The recently approved free trade agreement (FTA) between the United States and South Korea became effective as of March 2012. According to the Office of the U.S. Trade Representative, nearly 80 percent of U.S. exports to South Korea will become duty free when the agreement takes effect, with tariffs removed from almost 95 percent of bilateral trade in consumer and industrial products within five years.

Existing Trade Relationship
The nation's newest free trade partner is also Oregon's fifth largest export market (Graph 1). Oregon exported a total of $18.3 billion worth of goods to almost 200 different countries in 2011. The state exported $1.1 billion to South Korea alone.

Since most exports sent from Oregon to South Korea prior to March 2012 had tariffs placed on them, the state's products were more expensive to Korean consumers. By the tenth year of the trade agreement, 99 percent of U.S. exports to Korea will have those tariffs removed.

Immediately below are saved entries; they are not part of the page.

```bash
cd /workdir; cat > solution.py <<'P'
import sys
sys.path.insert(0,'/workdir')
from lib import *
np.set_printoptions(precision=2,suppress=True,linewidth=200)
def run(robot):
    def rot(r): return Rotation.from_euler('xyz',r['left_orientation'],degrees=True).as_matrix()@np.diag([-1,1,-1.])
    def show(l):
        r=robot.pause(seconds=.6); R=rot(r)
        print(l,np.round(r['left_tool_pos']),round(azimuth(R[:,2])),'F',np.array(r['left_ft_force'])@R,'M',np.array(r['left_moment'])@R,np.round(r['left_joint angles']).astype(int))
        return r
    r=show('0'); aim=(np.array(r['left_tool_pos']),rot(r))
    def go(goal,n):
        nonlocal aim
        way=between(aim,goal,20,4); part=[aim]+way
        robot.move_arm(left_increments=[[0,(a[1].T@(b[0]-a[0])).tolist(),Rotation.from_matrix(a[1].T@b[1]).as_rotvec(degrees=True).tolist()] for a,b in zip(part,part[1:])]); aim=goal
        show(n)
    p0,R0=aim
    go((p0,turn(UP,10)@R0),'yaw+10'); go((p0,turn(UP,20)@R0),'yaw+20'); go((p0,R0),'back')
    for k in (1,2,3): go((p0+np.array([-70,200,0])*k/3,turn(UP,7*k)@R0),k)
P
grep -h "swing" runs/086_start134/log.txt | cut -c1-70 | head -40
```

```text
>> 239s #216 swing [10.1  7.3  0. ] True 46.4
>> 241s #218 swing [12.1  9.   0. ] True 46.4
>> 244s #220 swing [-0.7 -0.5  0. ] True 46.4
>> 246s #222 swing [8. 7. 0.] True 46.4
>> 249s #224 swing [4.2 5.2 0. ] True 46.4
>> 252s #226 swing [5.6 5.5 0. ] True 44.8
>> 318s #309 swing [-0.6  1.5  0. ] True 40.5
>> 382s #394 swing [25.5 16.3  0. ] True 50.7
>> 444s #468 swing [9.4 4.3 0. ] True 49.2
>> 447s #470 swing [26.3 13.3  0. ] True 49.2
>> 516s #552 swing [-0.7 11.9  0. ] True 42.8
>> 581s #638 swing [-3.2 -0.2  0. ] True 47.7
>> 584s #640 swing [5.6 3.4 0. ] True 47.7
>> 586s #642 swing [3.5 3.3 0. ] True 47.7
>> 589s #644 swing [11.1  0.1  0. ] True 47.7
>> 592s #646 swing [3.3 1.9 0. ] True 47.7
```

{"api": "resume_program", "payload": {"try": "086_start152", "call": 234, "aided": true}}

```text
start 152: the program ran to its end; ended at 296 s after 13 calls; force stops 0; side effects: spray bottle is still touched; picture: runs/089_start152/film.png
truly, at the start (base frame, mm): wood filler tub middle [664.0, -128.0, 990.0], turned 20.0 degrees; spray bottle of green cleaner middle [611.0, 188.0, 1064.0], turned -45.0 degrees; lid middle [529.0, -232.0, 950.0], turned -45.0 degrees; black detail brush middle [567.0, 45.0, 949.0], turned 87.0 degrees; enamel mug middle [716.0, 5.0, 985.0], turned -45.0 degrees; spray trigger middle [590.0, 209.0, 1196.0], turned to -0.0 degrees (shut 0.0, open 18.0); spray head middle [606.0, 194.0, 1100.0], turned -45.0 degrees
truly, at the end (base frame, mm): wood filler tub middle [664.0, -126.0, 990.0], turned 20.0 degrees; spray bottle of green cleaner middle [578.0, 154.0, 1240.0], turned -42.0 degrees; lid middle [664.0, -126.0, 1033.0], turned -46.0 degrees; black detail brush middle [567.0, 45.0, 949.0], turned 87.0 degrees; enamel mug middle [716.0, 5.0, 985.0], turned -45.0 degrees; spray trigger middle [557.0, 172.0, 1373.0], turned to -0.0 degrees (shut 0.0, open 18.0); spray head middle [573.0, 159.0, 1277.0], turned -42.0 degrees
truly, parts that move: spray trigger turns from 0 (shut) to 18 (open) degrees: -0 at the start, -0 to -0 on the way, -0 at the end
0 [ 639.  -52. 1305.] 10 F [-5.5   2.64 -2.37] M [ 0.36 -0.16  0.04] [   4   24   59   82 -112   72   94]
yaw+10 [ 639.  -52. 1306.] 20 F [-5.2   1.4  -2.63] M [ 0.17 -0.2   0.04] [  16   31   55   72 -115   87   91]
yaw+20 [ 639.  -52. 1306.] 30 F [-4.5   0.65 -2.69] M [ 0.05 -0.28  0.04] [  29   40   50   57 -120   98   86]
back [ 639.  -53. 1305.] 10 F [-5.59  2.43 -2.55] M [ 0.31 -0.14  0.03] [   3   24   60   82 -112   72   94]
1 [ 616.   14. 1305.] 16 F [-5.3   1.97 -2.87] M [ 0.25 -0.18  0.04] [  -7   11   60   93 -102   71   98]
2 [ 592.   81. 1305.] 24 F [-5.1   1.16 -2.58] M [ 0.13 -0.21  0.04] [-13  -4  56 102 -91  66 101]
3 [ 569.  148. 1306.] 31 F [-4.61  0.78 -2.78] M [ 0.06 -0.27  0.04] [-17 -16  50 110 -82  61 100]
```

Instituting duty-free trade makes the products Oregon exports to Korea less costly for consumers there. The good old supply and demand curve tells us that, in theory, when a binding tariff is removed, prices decrease, and the quantity exported should increase due to a rise in demand.

Which industries in Oregon could benefit from increased demand in Korea for their goods? In 2011, exports of agricultural products made up $454 million, or 43 percent of total Oregon exports to South Korea (Graph 2). The next-largest exporting industries were manufacturers of chemicals and computer and electronic products, followed by waste and scrap (mostly metals), and food products.

Oregon exported a diverse array of commodities to South Korea in 2011 (Graph 3). The largest agricultural export commodity was wheat and meslin ($331 million). Electronic integrated circuits (microprocessors), hay, and scrap metals were also top export commodities in 2011.

The Office of the U.S. Trade Representative noted that almost two-thirds of U.S. agricultural products exported to Korea became duty free when the trade agreement took effect in March. Oregon's largest export commodity to South Korea, wheat, is one of these products. Potatoes, including frozen french fries, are now duty free. In 2011, South Korea was Oregon's top foreign export market for french fries with $16 million in exports. The elimination of the 18 percent tariff on fries should help boost exports.

The FTA also provides opportunities for new exports to South Korea from Oregon businesses. Fresh cherries, for example, have never been exported from Oregon to South Korea - until now. Helped by the elimination of a 24 percent tariff, Oregon exported its first fresh cherries to South Korea in 2012.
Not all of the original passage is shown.